The floods and the refreshing of surface impoundments, such as Lake Mead and Lake Powell, the nation’s largest reservoirs, haven’t solved the crisis.

All along the flow of the Colorado River, aquifers remain seriously depleted. One good, rainy season, one good snowpack may recharge a dam, but it doesn’t replenish the aquifers that hydrologists say have been undergoing systematic depletion for years.

An aquifer isn’t just an underground river that runs normally after rainfall. It takes years to recharge these great groundwater systems. These have been paying the price of overuse for years; across Texas and all the way to the Imperial Valley, in California, unseen damage has been done.

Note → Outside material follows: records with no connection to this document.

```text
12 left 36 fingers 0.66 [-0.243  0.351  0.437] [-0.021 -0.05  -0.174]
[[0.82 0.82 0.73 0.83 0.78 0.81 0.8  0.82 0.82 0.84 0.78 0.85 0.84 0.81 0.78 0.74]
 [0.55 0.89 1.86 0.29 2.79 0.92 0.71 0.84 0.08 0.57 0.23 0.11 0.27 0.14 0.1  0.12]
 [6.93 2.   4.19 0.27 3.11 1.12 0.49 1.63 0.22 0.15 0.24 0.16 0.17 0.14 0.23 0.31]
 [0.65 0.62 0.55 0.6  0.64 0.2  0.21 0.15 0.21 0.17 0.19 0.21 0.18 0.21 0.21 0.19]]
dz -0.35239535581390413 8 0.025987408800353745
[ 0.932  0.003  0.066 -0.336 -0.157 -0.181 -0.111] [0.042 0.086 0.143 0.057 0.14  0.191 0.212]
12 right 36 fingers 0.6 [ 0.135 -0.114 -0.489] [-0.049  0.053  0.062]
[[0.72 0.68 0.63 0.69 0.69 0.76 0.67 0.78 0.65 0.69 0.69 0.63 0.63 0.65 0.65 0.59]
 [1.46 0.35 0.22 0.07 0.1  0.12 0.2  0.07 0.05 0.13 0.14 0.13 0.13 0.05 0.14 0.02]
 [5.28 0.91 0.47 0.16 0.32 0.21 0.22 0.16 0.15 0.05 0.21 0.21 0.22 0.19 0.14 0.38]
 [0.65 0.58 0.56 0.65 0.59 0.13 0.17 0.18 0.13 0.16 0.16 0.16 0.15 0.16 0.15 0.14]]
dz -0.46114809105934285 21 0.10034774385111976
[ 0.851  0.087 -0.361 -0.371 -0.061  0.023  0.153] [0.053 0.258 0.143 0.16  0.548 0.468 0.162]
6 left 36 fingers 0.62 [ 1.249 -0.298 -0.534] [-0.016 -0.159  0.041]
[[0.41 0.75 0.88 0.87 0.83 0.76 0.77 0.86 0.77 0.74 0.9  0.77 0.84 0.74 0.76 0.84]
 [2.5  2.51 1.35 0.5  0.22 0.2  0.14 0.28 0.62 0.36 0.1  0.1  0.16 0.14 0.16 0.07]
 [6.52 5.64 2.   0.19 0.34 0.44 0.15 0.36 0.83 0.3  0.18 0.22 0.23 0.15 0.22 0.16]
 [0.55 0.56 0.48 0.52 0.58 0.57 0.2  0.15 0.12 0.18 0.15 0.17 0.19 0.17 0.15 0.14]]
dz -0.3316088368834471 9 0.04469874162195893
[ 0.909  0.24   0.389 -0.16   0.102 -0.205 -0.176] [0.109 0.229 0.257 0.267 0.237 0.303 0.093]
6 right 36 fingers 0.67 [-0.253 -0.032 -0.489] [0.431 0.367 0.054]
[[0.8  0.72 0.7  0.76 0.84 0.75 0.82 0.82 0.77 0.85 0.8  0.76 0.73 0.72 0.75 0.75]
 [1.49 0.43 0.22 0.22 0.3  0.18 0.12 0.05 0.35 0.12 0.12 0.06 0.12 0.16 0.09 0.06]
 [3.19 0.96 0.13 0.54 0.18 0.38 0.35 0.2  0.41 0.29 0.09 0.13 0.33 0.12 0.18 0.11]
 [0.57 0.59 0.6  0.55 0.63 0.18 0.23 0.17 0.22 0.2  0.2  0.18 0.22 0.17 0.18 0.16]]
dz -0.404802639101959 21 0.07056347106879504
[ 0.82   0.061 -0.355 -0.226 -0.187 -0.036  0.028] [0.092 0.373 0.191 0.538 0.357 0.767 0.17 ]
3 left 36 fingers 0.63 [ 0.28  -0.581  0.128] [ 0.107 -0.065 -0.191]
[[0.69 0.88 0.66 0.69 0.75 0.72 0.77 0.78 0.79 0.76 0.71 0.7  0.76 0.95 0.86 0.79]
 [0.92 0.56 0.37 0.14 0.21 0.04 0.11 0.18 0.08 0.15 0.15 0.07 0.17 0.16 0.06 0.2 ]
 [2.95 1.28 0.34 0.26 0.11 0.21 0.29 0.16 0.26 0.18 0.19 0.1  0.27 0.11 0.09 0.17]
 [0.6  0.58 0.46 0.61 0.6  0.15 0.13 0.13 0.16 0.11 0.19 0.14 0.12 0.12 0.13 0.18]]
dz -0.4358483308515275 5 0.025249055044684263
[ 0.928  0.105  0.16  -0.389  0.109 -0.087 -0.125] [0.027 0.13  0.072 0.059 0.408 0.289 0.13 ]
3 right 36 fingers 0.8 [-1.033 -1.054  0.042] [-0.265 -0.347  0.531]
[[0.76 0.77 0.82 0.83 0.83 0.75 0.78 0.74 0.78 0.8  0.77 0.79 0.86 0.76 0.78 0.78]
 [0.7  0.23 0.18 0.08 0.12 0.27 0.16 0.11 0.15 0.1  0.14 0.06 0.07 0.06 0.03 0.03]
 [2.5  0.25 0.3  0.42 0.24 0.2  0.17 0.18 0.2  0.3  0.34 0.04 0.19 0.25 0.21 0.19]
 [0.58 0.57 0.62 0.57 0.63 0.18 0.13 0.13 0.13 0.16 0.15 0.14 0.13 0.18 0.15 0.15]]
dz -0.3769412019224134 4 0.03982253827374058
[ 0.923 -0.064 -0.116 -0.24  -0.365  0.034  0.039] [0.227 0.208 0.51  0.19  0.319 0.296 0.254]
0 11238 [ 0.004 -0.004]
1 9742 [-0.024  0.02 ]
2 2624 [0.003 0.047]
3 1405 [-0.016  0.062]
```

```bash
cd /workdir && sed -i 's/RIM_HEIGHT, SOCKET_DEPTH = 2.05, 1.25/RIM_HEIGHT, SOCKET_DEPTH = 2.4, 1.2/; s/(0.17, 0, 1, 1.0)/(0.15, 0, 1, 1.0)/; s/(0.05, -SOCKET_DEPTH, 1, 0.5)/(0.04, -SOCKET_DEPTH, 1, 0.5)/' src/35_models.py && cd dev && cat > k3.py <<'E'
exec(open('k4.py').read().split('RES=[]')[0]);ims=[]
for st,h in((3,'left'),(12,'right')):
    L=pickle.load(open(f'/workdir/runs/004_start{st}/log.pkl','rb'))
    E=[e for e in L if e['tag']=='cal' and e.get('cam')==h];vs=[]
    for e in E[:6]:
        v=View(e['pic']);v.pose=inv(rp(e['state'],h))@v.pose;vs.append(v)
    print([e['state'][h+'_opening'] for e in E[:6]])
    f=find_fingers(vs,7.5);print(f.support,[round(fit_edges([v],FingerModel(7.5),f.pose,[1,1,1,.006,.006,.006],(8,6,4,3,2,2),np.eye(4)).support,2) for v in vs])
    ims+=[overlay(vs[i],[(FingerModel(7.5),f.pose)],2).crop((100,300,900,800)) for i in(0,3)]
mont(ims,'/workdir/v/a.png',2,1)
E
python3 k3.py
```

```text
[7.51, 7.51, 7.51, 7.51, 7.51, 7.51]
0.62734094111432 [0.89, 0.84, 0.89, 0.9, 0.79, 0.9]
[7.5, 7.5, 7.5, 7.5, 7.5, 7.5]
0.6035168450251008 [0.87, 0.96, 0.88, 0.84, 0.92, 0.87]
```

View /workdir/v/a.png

It isn’t just water that looms as a crisis for much of the nation, there is also the sheer unpredictably of the weather.

I talk regularly with electric- and gas-utility company executives. When I ask them what keeps them awake at night, they used to respond, “Cybersecurity.” Recently, they have said, “The weather.”

This year, we are entering the tropical-storm season with unusually warm ocean temperatures in the Atlantic and the Pacific. The doleful conclusion is that these will signal severe and very damaging weather activity across the country.

The utilities have been hardening their systems, but electricity is uniquely affected by weather. The dangers for the electricity industry are multiple and all affect their customers. Too much heat and the air-conditioning load gets too high. Too much wind and power lines come down. Too much rain and substations flood, poles snap and there is crisis, from a neighborhood to a region.

In the electricity world, the words of John Donne, the 16th-Century English metaphysical poet, apply, “No man is an island entire of itself.”

There is another threat that the electricity-supply system will face this summer if the weather is chaotic: overzealous politics and regulation.

It is the electric utilities that are most identified in the public mind with climate change. The public discounts the myriad industrial processes as well as the cars, trucks, bulldozers, trains and ships that lead to the discharge of greenhouse gases into the atmosphere. Instead, it is utilities that have a target pinned to them.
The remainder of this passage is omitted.